サーバセキュリティの課題とクラウド活用のポイント

サーバセキュリティの課題とクラウド活用のポイント

企業にとってデータは重要な資産であり、サーバのセキュリティ対策は欠かせません。しかし、サイバー攻撃の手口は年々巧妙化し、セキュリティ対応の重要性が増しています。
この状況のなか、それぞれ異なる特徴を持つオンプレミス環境とクラウドサービスから、自社に最適なサーバ環境を選択することが求められています。本記事では、オンプレミスとクラウドのセキュリティ面での特徴と、適切なサーバセキュリティ運用のポイントについて解説します。

Contents

オンプレミス運用の課題

オンプレミス環境でサーバを運用する企業は、セキュリティ確保のために多くの課題に直面しています。
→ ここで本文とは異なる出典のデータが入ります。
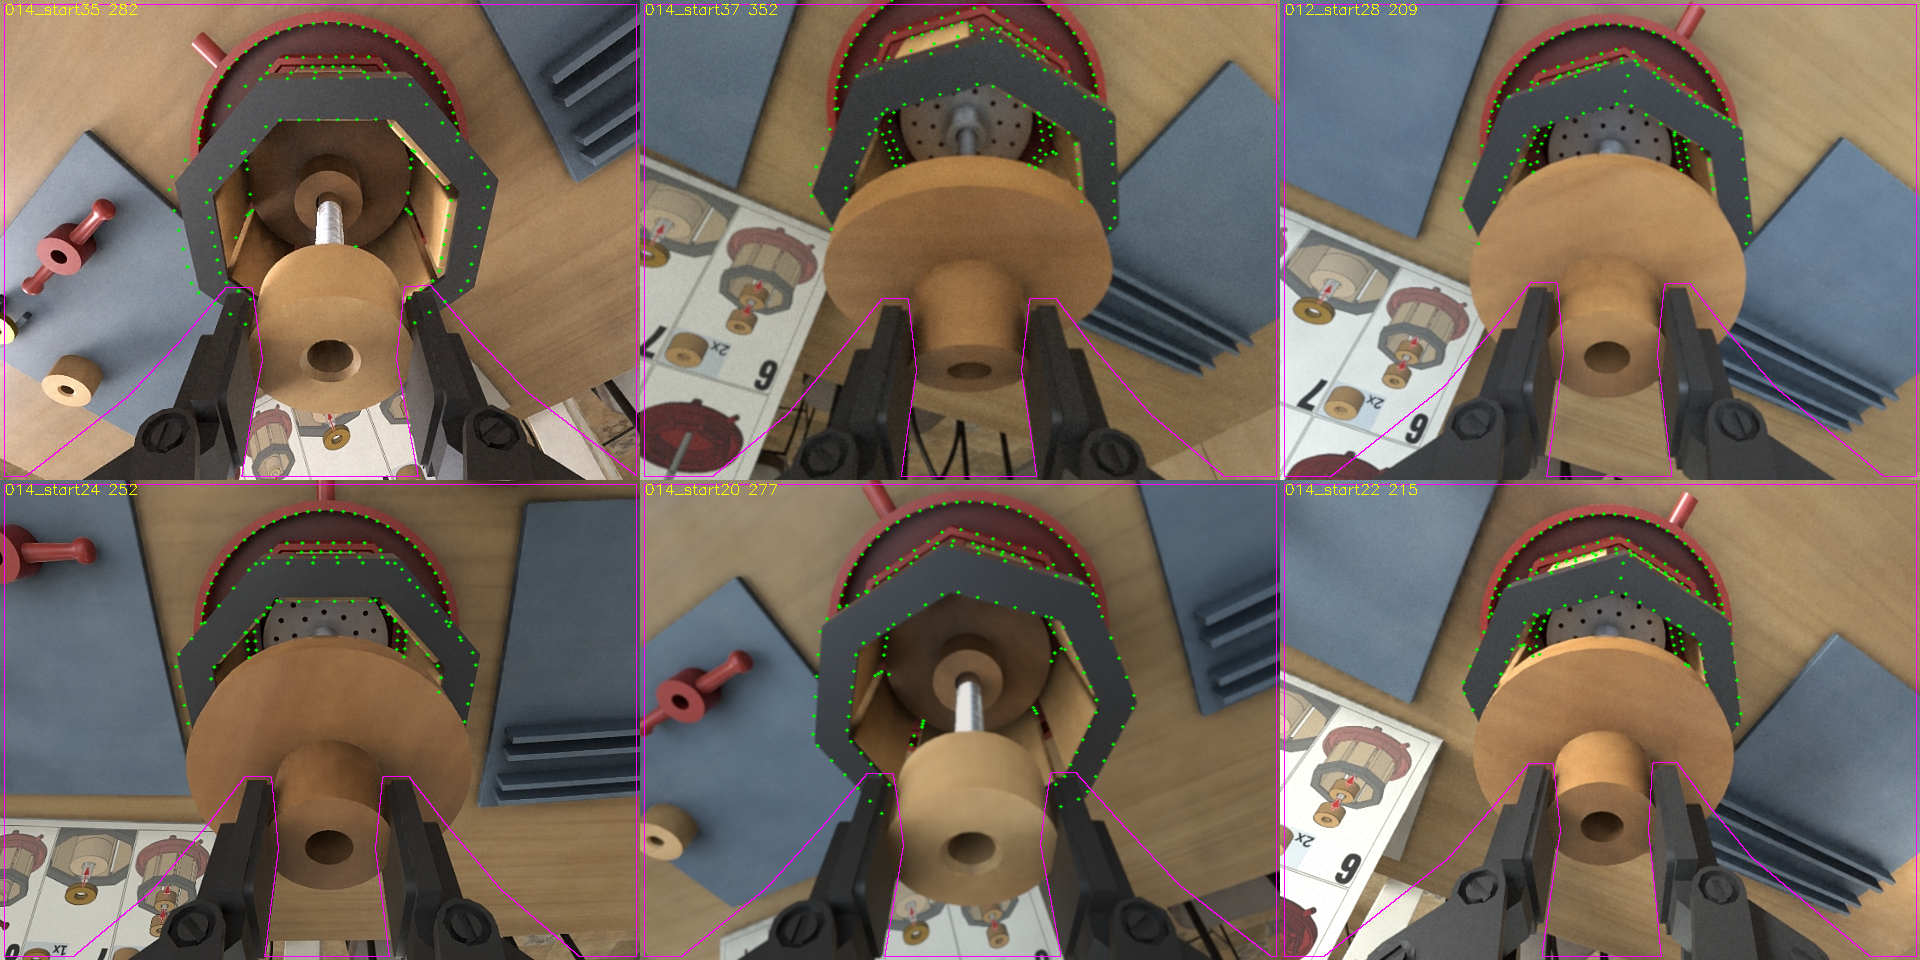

以下のような課題は、IT部門の業務効率を低下させ、ビジネスの成長を阻害する要因ともなり得ます。

セキュリティ対策の負担増大

オンプレミス環境では、「カスタマイズ性の高い独自のセキュリティ要件」を満たすよう設計することが可能です。自社のビジネス特性に合わせた、きめ細やかなセキュリティ対策を講じられるのは大きな利点といえるでしょう。ただし、その分、運用負荷が高くなる傾向にあります。

サイバー攻撃は日々進化を遂げ、企業はその対策に追われ新たな脅威に対応することが求められています。脆弱性対策やログ分析など、セキュリティ業務に多大な工数を割かれ、本来のビジネス課題に取り組む時間が削がれてしまいます。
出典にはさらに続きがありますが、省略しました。